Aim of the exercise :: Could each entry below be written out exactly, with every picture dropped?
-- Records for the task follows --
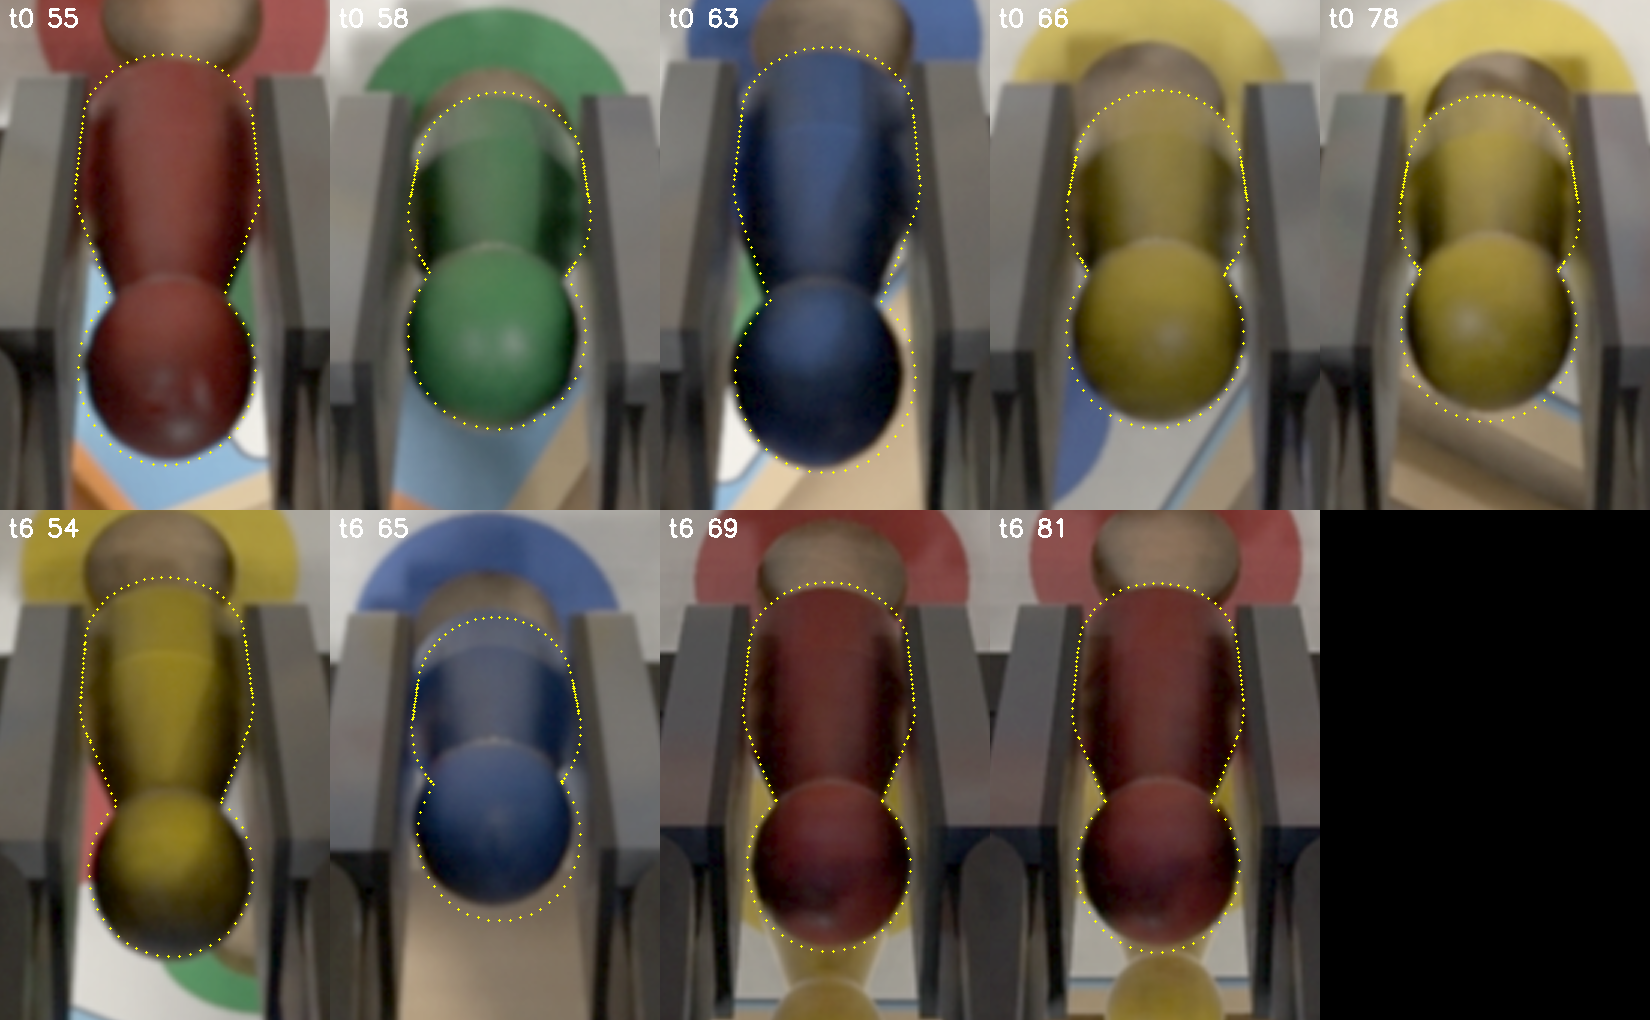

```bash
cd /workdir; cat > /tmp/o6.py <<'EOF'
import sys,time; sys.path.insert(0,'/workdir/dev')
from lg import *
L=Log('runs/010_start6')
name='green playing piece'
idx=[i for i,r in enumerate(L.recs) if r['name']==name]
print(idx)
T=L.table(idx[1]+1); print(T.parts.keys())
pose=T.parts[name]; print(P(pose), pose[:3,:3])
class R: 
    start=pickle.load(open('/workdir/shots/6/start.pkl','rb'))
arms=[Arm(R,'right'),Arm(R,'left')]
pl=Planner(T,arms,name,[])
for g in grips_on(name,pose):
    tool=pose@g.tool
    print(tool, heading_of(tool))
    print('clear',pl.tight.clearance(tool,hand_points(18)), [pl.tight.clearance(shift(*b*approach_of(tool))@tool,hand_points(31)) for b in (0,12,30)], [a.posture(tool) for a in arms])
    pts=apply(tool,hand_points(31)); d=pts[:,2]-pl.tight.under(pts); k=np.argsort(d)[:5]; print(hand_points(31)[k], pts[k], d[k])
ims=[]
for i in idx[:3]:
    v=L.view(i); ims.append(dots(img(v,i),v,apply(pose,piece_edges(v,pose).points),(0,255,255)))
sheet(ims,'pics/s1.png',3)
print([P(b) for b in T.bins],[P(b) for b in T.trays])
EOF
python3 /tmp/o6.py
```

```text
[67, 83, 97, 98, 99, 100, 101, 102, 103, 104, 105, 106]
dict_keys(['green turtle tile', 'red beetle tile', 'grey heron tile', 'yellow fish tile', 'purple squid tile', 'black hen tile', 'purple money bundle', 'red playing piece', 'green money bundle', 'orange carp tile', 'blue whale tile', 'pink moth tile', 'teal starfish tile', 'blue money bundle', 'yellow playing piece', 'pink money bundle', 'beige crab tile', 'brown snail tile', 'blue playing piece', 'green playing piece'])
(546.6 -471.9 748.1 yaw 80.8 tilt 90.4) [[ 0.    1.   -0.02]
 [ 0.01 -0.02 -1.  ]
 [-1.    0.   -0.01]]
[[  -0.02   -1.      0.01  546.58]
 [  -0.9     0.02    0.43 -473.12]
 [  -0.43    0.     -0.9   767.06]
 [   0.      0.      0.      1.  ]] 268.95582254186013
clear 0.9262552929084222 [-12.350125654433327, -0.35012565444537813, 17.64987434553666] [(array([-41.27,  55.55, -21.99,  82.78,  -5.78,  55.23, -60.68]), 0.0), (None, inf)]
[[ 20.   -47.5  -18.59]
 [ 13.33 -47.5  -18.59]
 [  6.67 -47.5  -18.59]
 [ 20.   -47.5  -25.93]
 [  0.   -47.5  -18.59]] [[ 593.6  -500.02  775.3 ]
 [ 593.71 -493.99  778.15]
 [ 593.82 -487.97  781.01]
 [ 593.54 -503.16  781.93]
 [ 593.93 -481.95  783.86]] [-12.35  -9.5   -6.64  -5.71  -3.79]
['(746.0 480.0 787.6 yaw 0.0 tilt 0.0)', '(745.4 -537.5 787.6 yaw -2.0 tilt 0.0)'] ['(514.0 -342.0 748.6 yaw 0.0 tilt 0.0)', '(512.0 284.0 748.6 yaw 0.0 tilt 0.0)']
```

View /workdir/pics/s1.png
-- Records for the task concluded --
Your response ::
```bash
cd /workdir; cat > /tmp/o6.py <<'EOF'
import sys,time; sys.path.insert(0,'/workdir/dev')
from lg import *
L=Log('runs/010_start6')
name='green playing piece'
idx=[i for i,r in enumerate(L.recs) if r['name']==name]
print(idx)
T=L.table(idx[1]+1); print(T.parts.keys())
pose=T.parts[name]; print(P(pose), pose[:3,:3])
class R: 
    start=pickle.load(open('/workdir/shots/6/start.pkl','rb'))
arms=[Arm(R,'right'),Arm(R,'left')]
pl=Planner(T,arms,name,[])
for g in grips_on(name,pose):
    tool=pose@g.tool
    print(tool, heading_of(tool))
    print('clear',pl.tight.clearance(tool,hand_points(18)), [pl.tight.clearance(shift(*b*approach_of(tool))@tool,hand_points(31)) for b in (0,12,30)], [a.posture(tool) for a in arms])
    pts=apply(tool,hand_points(31)); d=pts[:,2]-pl.tight.under(pts); k=np.argsort(d)[:5]; print(hand_points(31)[k], pts[k], d[k])
ims=[]
for i in idx[:3]:
    v=L.view(i); ims.append(dots(img(v,i),v,apply(pose,piece_edges(v,pose).points),(0,255,255)))
sheet(ims,'pics/s1.png',3)
print([P(b) for b in T.bins],[P(b) for b in T.trays])
EOF
python3 /tmp/o6.py
```

```text
[67, 83, 97, 98, 99, 100, 101, 102, 103, 104, 105, 106]
dict_keys(['green turtle tile', 'red beetle tile', 'grey heron tile', 'yellow fish tile', 'purple squid tile', 'black hen tile', 'purple money bundle', 'red playing piece', 'green money bundle', 'orange carp tile', 'blue whale tile', 'pink moth tile', 'teal starfish tile', 'blue money bundle', 'yellow playing piece', 'pink money bundle', 'beige crab tile', 'brown snail tile', 'blue playing piece', 'green playing piece'])
(546.6 -471.9 748.1 yaw 80.8 tilt 90.4) [[ 0.    1.   -0.02]
 [ 0.01 -0.02 -1.  ]
 [-1.    0.   -0.01]]
[[  -0.02   -1.      0.01  546.58]
 [  -0.9     0.02    0.43 -473.12]
 [  -0.43    0.     -0.9   767.06]
 [   0.      0.      0.      1.  ]] 268.95582254186013
clear 0.9262552929084222 [-12.350125654433327, -0.35012565444537813, 17.64987434553666] [(array([-41.27,  55.55, -21.99,  82.78,  -5.78,  55.23, -60.68]), 0.0), (None, inf)]
[[ 20.   -47.5  -18.59]
 [ 13.33 -47.5  -18.59]
 [  6.67 -47.5  -18.59]
 [ 20.   -47.5  -25.93]
 [  0.   -47.5  -18.59]] [[ 593.6  -500.02  775.3 ]
 [ 593.71 -493.99  778.15]
 [ 593.82 -487.97  781.01]
 [ 593.54 -503.16  781.93]
 [ 593.93 -481.95  783.86]] [-12.35  -9.5   -6.64  -5.71  -3.79]
['(746.0 480.0 787.6 yaw 0.0 tilt 0.0)', '(745.4 -537.5 787.6 yaw -2.0 tilt 0.0)'] ['(514.0 -342.0 748.6 yaw 0.0 tilt 0.0)', '(512.0 284.0 748.6 yaw 0.0 tilt 0.0)']
```

View /workdir/pics/s1.png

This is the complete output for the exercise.